Each unit will consist of one share of common stock, 0.25 series A warrants and 0.75 series B warrants. The series A warrants will have a term of 12 months from the date of issuance and will have a reduced exercise price of $0.60, under the amended rights offering terms. The series B warrants will have a term of 30 months from the date of issuance and will have a reduced exercise price of $0.70, under the amended rights offering terms.

Holders who fully exercise their basic subscription rights will be entitled, if available, to subscribe for an additional amount of units that are not purchased by other holders, on a pro rata basis and subject to the $25.0 million aggregate offering threshold and other ownership limitations. The subscription rights are non-transferrable and may only be exercised during the anticipated subscription period of Thursday, February 15, 2018 through 5:00 PM ET on Friday, March 2, 2018, unless extended.

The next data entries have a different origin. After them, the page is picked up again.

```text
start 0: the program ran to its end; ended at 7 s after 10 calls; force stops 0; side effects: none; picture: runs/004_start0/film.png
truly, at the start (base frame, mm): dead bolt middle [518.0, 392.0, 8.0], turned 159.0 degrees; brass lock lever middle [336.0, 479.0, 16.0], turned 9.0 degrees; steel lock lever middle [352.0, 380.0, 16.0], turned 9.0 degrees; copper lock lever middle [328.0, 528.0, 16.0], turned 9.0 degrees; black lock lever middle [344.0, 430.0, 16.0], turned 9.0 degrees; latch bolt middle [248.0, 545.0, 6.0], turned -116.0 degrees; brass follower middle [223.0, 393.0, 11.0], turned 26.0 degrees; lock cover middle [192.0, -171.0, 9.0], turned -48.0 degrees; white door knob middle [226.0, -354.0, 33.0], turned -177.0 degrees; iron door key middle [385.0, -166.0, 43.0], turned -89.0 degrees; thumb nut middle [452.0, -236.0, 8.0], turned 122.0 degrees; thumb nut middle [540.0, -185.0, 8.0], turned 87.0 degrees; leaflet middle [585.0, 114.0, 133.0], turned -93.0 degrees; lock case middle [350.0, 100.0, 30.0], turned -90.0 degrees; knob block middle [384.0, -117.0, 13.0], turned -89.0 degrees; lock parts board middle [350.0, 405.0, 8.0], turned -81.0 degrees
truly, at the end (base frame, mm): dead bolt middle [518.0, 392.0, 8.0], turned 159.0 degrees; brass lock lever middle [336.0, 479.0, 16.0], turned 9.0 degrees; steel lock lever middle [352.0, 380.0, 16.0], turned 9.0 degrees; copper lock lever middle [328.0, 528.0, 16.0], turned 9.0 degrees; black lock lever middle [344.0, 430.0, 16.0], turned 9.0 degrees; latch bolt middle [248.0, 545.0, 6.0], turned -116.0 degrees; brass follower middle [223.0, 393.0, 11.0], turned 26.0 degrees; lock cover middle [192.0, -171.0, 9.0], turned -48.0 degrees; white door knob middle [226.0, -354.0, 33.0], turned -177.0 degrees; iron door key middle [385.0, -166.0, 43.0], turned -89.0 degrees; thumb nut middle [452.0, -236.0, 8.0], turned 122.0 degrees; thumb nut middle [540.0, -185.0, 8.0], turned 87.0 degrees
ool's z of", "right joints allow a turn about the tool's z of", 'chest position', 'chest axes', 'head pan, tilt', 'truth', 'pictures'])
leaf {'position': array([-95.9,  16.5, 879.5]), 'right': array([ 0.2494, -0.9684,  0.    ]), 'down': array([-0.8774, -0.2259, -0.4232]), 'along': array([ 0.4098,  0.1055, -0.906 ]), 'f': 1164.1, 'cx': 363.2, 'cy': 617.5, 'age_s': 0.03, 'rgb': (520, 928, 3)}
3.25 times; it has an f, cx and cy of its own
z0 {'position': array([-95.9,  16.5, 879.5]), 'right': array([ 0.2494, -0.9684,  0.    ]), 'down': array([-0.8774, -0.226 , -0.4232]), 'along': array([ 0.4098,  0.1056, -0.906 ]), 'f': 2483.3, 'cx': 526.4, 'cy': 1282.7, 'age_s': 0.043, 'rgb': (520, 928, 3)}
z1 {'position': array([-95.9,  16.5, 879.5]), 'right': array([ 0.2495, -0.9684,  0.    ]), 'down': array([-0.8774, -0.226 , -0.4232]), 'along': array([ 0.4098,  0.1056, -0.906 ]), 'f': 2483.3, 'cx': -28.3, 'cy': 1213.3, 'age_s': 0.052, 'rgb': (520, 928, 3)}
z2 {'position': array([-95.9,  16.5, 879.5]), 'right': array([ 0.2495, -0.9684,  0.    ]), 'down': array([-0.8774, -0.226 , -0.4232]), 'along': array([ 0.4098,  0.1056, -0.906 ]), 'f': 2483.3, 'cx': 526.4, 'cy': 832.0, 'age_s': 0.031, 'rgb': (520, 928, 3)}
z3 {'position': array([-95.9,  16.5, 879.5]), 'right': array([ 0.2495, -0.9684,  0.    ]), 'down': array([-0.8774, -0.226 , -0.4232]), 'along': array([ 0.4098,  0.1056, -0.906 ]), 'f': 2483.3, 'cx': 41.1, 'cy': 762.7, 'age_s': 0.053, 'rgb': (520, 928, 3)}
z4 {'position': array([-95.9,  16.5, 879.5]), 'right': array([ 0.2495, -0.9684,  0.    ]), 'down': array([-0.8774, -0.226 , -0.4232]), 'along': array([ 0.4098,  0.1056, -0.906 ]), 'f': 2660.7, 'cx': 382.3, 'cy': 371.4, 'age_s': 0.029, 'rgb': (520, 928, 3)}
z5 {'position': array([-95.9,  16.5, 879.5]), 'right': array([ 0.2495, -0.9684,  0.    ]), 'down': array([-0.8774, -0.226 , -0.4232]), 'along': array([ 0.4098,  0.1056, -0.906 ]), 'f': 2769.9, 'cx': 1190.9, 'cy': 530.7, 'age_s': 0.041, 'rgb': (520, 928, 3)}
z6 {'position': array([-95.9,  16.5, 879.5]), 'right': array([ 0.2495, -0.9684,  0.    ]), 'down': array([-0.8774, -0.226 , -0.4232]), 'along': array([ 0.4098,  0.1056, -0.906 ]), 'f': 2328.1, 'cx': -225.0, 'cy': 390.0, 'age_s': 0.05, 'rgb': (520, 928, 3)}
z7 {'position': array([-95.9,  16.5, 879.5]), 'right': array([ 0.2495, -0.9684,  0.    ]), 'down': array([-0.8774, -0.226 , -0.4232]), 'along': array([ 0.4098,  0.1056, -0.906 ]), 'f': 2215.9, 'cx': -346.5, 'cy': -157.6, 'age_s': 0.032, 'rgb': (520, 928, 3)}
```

Stockholders of record, participating warrant holders of record and other beneficial owners of common stock as of the rights offering record date of February 14, 2018 will be receiving notification and subscription documentation. Stockholders of record and participating warrant holders will receive their subscription rights certificate by mail, and those wishing to participate in the rights offering must complete their subscription card and return it to Broadridge along with payment. The subscription rights certificate can also be accessed via Actinium’s Form 8-K, which was filed on February 26, 2018:

https://www.sec.gov/Archives/edgar/data/1388320/000121390018002270/f8k022618ex4-1_actinium.htm

All record holders of rights that wish to participate in the rights offering must deliver a properly completed and signed subscription card, in the form attached to the subscription rights certificate, together with payment of the subscription price for both basic subscription rights and any over subscription privilege election for delivery no later than 5:00 PM Eastern Time on March 2, 2018 to the Subscription Agent:

By mail:

Broadridge Corporate Issuer Solutions, Inc.
Attn: BCIS Re-Organization Dept.
P.O. Box 1317
Brentwood, New York 11717-0693

(855) 793-5068 (toll free)

By hand or overnight courier:

Broadridge Corporate Issuer Solutions, Inc.
Attn: BCIS IWS
51 Mercedes Way
Edgewood, New York 11717

(855) 793-5068 (toll free)

Beneficial owners will receive their beneficial owner election card via their broker, dealer, bank or other nominee along with instructions. If exercising subscription rights through a broker, dealer, bank or other nominee, rights holders should promptly contact their nominee and submit subscription documents and payment for the units subscribed for in accordance with the instructions and within the time period provided by such nominee. The broker, dealer, bank or other nominee may establish a deadline before March 2, 2018, by which instructions to exercise subscription rights, along with the required subscription payment, must be received. The beneficial owner election card can also be accessed via Actinium’s Form 8-K, which was filed on February 26, 2018:

https://www.sec.gov/Archives/edgar/data/1388320/000121390018002270/f8k022618ex99-2_actinium.htm

For questions about the rights offering or requests for copies of the prospectus, please contact Broadridge Corporate Issuer Solutions, Inc., the Information Agent for the rights offering, at (855) 793-5068 (TOLL FREE) or Maxim Group LLC, at (212) 895-3745 or syndicate@maximgrp.com.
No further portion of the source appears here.